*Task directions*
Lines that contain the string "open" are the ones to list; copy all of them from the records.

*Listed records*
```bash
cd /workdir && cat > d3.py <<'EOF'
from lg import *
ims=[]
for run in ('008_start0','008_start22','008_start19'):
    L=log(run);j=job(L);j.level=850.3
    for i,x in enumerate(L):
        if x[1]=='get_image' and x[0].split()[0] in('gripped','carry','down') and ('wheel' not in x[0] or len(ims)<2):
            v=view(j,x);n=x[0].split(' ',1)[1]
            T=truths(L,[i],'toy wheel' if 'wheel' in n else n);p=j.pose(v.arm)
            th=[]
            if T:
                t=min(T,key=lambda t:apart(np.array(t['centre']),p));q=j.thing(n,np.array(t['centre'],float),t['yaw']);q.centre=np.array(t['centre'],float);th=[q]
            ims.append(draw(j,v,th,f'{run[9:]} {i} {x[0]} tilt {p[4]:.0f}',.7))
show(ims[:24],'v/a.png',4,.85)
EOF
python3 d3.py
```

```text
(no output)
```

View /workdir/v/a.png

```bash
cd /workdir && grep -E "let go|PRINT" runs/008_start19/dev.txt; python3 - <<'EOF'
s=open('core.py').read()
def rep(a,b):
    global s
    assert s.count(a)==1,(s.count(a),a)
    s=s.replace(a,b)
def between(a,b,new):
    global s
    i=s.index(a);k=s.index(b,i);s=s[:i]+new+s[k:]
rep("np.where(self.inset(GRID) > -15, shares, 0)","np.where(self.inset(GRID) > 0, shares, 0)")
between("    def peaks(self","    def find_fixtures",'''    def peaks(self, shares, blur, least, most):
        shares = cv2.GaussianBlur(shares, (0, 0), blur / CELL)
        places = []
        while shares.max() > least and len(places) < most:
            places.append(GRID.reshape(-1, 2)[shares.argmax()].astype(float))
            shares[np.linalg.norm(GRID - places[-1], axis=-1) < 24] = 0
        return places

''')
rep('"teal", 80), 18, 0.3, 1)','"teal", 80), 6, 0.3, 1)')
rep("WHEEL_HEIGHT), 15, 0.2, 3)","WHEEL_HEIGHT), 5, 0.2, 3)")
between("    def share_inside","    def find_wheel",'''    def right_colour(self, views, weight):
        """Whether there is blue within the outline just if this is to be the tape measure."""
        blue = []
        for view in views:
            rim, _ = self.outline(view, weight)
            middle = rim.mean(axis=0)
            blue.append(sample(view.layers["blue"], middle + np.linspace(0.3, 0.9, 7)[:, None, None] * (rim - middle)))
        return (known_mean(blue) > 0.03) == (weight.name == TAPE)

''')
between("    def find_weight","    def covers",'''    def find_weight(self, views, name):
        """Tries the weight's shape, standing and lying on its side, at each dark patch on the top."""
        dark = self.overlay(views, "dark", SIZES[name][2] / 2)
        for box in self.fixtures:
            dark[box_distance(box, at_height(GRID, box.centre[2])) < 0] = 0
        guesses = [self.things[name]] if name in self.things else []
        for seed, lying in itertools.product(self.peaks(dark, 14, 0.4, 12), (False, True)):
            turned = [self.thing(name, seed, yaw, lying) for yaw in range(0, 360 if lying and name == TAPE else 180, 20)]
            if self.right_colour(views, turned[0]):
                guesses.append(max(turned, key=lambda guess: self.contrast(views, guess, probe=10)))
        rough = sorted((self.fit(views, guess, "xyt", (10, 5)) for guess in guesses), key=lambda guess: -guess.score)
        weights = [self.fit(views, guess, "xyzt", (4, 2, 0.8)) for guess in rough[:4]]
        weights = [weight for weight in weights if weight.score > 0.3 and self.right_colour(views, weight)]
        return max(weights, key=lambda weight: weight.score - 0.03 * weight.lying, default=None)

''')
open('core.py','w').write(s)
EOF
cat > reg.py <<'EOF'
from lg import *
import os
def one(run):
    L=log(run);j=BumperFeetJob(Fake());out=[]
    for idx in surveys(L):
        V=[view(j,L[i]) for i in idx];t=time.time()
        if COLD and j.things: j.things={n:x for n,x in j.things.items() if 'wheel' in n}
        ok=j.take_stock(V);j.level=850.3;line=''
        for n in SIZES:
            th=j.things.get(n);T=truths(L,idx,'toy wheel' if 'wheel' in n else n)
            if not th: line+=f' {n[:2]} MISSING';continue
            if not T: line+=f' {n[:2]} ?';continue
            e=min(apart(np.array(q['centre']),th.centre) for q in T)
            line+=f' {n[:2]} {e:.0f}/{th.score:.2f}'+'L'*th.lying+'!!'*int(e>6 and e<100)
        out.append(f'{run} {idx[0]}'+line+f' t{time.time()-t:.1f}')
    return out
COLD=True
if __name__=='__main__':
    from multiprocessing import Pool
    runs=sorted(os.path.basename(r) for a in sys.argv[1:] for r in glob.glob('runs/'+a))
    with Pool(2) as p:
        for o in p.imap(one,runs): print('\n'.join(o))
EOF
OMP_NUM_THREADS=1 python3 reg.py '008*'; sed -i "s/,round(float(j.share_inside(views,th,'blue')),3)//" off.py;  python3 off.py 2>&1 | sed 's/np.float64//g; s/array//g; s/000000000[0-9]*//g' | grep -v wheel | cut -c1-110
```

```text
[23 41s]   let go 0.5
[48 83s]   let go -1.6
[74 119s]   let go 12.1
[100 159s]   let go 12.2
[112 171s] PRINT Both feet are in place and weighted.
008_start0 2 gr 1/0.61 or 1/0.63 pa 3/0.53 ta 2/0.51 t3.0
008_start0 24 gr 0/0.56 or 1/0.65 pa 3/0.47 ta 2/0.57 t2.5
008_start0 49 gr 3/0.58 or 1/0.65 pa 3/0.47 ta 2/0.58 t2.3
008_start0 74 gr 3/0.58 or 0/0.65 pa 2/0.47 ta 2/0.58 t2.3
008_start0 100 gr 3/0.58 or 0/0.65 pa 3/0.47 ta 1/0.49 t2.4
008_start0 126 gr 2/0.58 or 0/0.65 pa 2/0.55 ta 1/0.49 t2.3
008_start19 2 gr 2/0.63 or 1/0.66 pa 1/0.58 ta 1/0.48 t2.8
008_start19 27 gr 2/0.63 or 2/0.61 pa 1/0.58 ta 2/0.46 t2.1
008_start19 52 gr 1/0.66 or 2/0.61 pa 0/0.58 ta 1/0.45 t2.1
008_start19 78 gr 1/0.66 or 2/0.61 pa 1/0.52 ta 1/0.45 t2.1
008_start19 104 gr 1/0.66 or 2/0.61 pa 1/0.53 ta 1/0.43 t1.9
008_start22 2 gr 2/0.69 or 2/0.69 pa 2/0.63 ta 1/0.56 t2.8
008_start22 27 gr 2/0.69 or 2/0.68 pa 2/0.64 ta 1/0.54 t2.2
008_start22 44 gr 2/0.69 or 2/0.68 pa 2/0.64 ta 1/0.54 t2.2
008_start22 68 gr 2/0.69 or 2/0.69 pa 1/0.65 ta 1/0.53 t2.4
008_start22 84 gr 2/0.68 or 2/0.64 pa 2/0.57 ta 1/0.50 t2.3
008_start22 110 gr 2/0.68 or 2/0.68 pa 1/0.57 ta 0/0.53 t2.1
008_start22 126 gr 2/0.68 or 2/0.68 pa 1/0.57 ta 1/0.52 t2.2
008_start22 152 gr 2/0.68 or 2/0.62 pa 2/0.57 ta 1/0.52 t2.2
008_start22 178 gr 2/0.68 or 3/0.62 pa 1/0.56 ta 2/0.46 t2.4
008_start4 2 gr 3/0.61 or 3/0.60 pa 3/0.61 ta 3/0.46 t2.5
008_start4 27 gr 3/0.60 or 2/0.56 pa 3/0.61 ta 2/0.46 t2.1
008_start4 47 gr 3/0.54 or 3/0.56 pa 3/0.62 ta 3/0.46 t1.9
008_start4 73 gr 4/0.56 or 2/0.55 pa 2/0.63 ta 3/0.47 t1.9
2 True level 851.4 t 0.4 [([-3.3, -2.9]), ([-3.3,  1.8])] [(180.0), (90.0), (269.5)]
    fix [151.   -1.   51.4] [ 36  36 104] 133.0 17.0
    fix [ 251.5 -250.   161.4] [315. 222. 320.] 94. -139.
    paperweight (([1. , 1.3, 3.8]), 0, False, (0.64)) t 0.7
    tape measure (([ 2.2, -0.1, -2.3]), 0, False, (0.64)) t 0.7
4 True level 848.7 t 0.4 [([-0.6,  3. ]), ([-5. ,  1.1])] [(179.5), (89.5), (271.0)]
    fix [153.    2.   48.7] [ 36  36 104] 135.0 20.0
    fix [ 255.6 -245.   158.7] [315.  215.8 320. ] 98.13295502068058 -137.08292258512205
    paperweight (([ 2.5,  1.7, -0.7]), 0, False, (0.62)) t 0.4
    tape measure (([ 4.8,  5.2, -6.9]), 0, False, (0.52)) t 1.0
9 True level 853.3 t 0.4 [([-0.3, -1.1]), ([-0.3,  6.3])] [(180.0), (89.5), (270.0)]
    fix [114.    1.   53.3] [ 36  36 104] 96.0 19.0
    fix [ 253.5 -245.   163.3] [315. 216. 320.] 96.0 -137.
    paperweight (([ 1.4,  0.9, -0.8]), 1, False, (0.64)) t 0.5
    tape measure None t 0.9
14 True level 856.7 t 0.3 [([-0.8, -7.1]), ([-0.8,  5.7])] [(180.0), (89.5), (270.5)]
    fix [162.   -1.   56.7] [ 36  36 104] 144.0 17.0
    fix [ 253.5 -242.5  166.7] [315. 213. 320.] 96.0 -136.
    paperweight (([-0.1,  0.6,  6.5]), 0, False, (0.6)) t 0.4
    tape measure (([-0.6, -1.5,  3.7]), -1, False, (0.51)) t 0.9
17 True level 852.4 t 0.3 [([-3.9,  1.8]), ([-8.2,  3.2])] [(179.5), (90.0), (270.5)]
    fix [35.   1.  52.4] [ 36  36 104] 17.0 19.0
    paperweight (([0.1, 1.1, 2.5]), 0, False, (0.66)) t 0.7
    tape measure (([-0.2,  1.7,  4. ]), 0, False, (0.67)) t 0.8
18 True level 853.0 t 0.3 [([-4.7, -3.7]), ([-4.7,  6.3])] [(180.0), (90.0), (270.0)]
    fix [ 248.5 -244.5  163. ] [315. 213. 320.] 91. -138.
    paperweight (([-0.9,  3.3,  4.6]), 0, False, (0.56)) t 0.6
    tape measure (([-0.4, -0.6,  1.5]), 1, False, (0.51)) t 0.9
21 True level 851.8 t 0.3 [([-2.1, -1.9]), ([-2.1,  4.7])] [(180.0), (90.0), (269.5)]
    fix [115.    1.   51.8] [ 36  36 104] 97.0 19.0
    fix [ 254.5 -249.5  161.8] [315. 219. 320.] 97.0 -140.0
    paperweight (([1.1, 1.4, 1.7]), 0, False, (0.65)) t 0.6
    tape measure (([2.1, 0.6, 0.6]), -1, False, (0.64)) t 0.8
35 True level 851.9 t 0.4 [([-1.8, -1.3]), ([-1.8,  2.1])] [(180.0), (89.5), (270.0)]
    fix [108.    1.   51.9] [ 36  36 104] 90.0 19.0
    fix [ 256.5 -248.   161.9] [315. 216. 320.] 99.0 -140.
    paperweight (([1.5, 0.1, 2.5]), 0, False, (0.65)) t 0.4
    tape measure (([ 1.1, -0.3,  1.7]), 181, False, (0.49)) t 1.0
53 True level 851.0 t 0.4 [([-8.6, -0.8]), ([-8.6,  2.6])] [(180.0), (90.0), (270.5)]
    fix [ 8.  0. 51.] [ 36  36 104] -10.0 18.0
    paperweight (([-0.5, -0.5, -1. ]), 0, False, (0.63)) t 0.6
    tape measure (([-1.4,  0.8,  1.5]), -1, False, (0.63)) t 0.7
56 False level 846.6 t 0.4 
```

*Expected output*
s=open('core.py').read()
open('core.py','w').write(s)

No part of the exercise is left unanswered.